What this means is that physicians and other providers that use different EHRs will be able to send and receive Direct messages between their systems. That will enable them to meet an important criterion of Meaningful Use Stage 2, which began Jan. 1. The government EHR incentive program requires them to exchange clinical summaries with other providers at transitions of care, such as hospital discharges and referrals to specialists.

To attest to Meaningful Use, providers must use EHR technology that has been certified as conforming to the 2014 edition of the government's certification standards. These standards include the ability to exchange Direct messages. As a result of that mandate, Blair noted, the majority of physicians will soon have Direct-capable EHRs. It will take hospitals a couple of years to switch over, but he expects at least half of them to be Direct-capable this year.
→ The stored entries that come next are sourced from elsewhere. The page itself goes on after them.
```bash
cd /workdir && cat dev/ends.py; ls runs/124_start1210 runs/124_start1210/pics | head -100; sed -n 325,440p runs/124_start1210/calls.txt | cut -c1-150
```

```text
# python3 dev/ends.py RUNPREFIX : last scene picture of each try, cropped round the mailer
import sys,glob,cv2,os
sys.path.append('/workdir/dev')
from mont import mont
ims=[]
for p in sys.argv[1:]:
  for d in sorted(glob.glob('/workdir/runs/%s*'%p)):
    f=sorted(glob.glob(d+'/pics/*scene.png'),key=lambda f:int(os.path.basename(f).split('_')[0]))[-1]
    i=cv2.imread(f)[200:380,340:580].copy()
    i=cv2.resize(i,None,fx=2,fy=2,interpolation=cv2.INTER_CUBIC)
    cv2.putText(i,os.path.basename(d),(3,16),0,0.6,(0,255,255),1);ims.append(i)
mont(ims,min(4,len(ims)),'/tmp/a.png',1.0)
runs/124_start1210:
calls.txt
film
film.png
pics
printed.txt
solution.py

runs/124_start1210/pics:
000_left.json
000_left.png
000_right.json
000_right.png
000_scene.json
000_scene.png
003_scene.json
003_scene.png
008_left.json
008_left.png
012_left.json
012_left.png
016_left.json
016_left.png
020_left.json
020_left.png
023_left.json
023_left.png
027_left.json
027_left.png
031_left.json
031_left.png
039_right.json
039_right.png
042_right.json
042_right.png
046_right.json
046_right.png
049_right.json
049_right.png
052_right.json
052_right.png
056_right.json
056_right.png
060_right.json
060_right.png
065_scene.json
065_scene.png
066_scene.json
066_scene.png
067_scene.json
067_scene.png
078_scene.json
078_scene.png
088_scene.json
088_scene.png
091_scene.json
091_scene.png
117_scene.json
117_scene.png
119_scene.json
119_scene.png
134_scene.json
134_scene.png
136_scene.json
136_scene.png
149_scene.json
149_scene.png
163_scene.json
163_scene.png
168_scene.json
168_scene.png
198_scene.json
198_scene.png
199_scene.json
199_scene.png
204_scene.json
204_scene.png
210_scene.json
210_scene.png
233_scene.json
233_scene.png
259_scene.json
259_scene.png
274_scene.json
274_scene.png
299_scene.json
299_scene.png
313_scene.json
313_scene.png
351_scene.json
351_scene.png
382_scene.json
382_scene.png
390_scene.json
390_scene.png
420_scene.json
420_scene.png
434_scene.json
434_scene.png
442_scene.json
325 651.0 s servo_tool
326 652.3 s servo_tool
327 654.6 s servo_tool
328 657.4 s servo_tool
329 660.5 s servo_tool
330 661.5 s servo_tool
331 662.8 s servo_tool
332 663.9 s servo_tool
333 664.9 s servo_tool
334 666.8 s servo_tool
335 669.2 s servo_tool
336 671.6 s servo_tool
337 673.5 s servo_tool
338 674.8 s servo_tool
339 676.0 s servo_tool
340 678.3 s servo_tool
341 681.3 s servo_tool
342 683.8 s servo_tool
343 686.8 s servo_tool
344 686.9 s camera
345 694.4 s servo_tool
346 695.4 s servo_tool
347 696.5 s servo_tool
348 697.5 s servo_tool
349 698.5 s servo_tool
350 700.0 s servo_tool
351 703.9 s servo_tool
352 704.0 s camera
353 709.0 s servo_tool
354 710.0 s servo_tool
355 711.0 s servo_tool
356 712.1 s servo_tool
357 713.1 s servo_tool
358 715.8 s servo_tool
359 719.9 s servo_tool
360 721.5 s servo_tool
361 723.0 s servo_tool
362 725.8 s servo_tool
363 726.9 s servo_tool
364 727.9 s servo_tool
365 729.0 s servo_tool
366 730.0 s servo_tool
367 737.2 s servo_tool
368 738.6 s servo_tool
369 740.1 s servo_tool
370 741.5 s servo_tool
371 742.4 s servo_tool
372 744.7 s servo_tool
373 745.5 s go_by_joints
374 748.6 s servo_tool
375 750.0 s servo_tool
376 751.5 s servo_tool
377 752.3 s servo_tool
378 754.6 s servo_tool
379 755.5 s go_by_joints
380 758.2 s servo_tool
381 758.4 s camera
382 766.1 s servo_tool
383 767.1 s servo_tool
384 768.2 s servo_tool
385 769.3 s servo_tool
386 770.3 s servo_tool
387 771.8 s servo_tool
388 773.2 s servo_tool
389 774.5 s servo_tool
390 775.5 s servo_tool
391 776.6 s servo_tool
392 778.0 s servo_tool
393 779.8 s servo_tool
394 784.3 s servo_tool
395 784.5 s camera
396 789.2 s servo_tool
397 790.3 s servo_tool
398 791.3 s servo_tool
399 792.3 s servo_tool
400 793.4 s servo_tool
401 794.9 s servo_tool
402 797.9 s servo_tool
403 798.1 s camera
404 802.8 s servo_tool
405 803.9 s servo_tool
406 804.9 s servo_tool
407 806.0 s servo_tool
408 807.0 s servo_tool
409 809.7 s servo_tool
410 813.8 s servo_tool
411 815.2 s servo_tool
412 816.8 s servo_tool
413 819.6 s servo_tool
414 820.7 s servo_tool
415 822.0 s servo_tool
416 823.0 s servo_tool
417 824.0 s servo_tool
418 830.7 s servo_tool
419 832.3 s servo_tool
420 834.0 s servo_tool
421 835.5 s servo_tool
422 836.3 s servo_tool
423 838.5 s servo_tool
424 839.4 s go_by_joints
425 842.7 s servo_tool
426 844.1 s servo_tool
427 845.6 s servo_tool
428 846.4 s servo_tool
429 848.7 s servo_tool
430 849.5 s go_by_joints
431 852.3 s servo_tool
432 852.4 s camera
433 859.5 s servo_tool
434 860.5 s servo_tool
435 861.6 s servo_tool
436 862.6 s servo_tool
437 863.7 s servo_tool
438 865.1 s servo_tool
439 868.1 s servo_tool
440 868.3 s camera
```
All of this activity will greatly accelerate Direct adoption. MedAllies anticipates it will bring up 100,000 providers on its network this year, Blair said, adding that Direct usage will increase as the technology achieves critical mass. "I think you'll see the industry moving to this over the next 24 months. And as the penetration increases, there will be more usage."

Meanwhile, the standards for searching HISP directories for Direct providers' addresses are still being worked out. The Office of the National Coordinator of Health IT (ONC) has developed a specification called HPD Plus for this purpose, Blair said, and that should be finalized by spring. But there's still disagreement among experts about whether EHRs themselves should search the directories or whether EHR users should do that through their own HISPs.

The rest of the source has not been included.